We don’t want to spoil our appetite, since our next destination is only a few steps away (though an exhibit can always catch the eye, or we could have reservations for the castle). Right at the corner of the square, facing the castle and the building site, the Sea Front Pasta Bar is a brilliant place devoted to Naples’s most iconic food after pizza: pasta, of course. It’s actually run by Pasta Di Martino, a local brand, with a shop at ground level and a refined restaurant on the upper floor.

But for a quick and cheap carb-heavy meal, we opt for Di Martino’s takeaway counter, La Devozione To-Go right around the corner. At the window counter, we order our serving (125 grams or 4.4 ounces, approximately) of the eponymous recipe, La Devozione. This is what they have dubbed their version of the most basic and worshipped pasta dish in Naples and Campania: spaghetti di gragnano pgi with sauce made of corbarino tomatoes, extra virgin olive oil and fresh basil, with a slice of bread at the bottom to devotedly sop up the remaining sauce. This comes – at a convenient €5 – in the unique branded takeaway box, and we take a seat at the tables in front of the main shop to enjoy our meal in the sun.

The takeaway menu also offers other combinations of pasta shapes and sauces, such as rigatoni and carbonara or paccheri and Scarpariello (tomatoes, Parmigiano Reggiano and fresh basil). When the construction finally finishes, the view of the castle and the sea will add some magic to the meal, despite the nonstop traffic.

It’s time for another coffee, and some more walking. We pass by the majestic façades of the San Carlo theatre (this, too, under renovation) and of the Royal Palace, now also hosting a Caravaggio exhibition, and take a quick picture of the grandiose hemicycle of Piazza del Plebiscito, embraced by the twin colonnades of the basilica of San Francesco di Paola.

The sea awaits us.
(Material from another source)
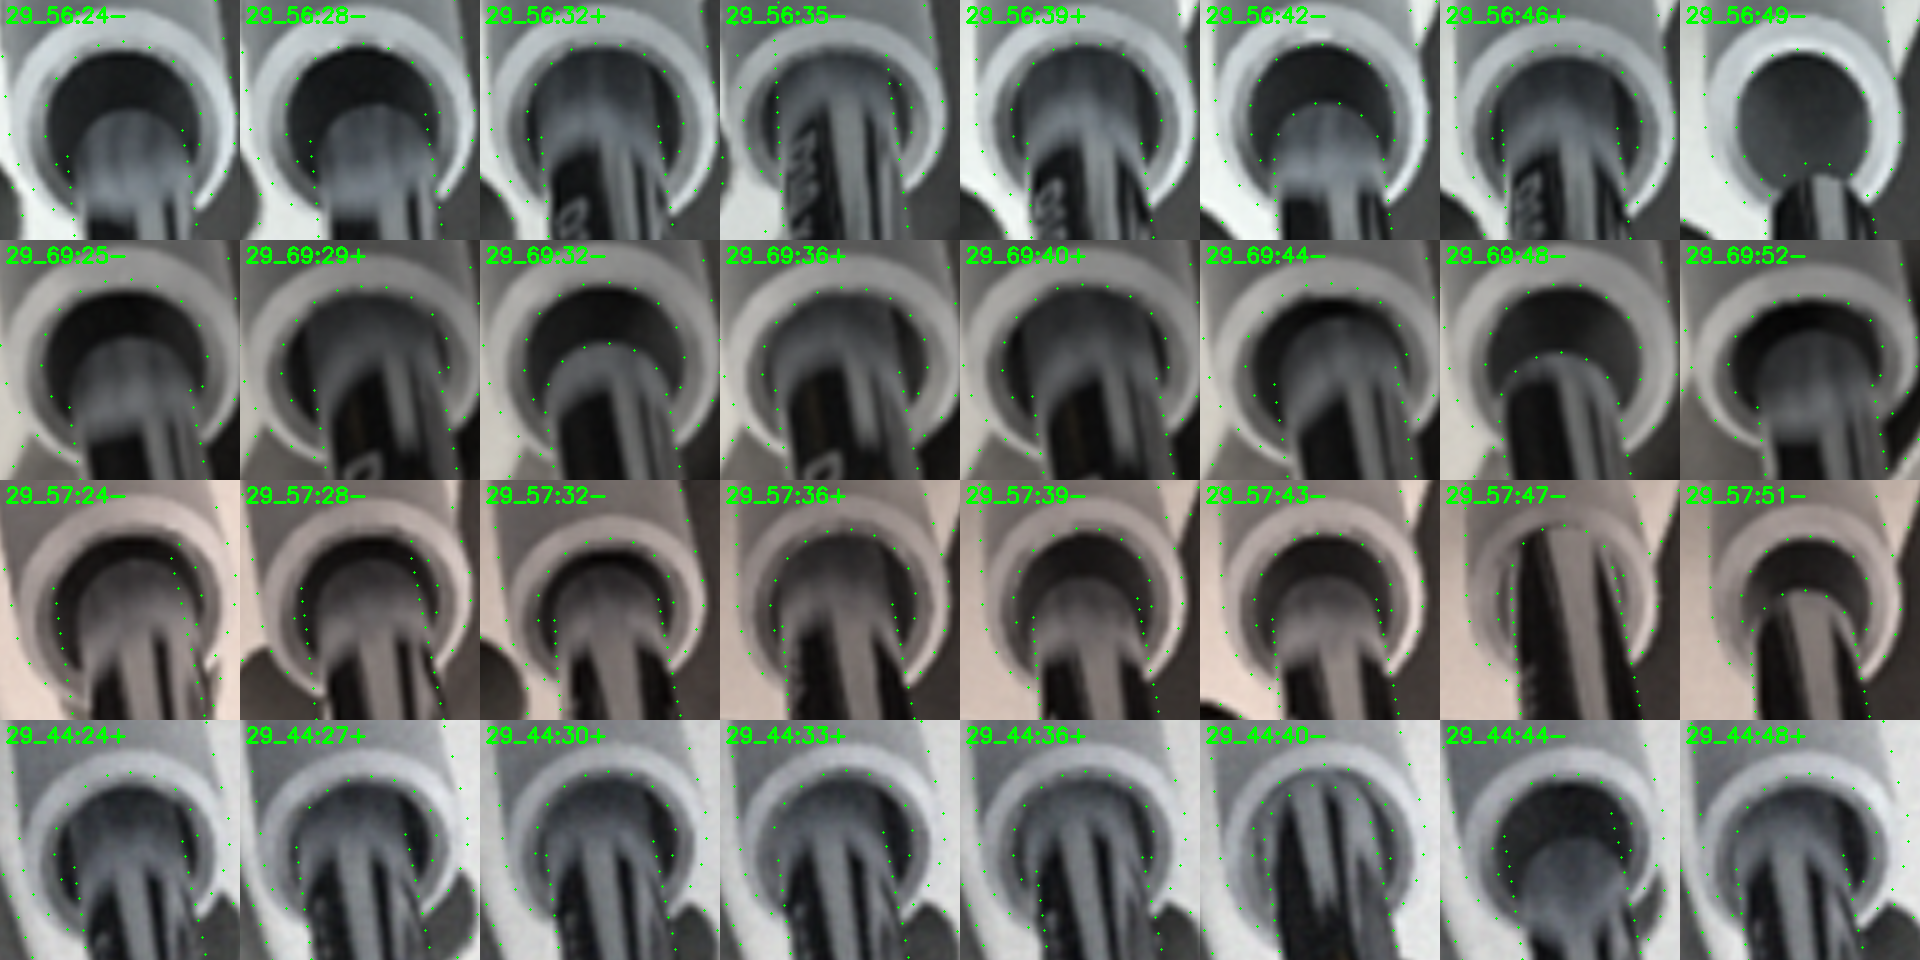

Flanking the deep blue, we step out into the so-called Borgo Marinari, a maze of restaurants and cafés nestled on the islet of Megaride, linked to the mainland by an isthmus. The area is overlooked by the legendary Castel dell’Ovo (“Egg Castle”), the oldest castle of Naples, which is unfortunately closed for renovation. But most people are here to enjoy a seafood dish or a coffee facing the sea, and so are we. We are lucky enough to find a table at Transatlantico, an old-fashioned restaurant still very popular amongst locals and visitors, and we can finally enjoy our espresso (“without sugar,” if you like it bitter as we do), lulled by the soft rolling of the boats docked in front of us and by the shape of Vesuvius looming in the background.

At this point of the day, we are too tired and relaxed to walk to one of the lively and crowded bars of the central area behind the nearby Villa Communale park. So, we take a taxi instead, and head to another of the city’s grand hills: Posillipo, the charming borough which got its name from the ancient Greek villa of Pausilypon, meaning “the place where all the pains end.” The area abounds with panoramic views: from the wide sidewalk in Via Petrarca to the terraces of Parco Virgiliano, overlooking the “other” gulf, with Pozzuoli and the Miseno cape.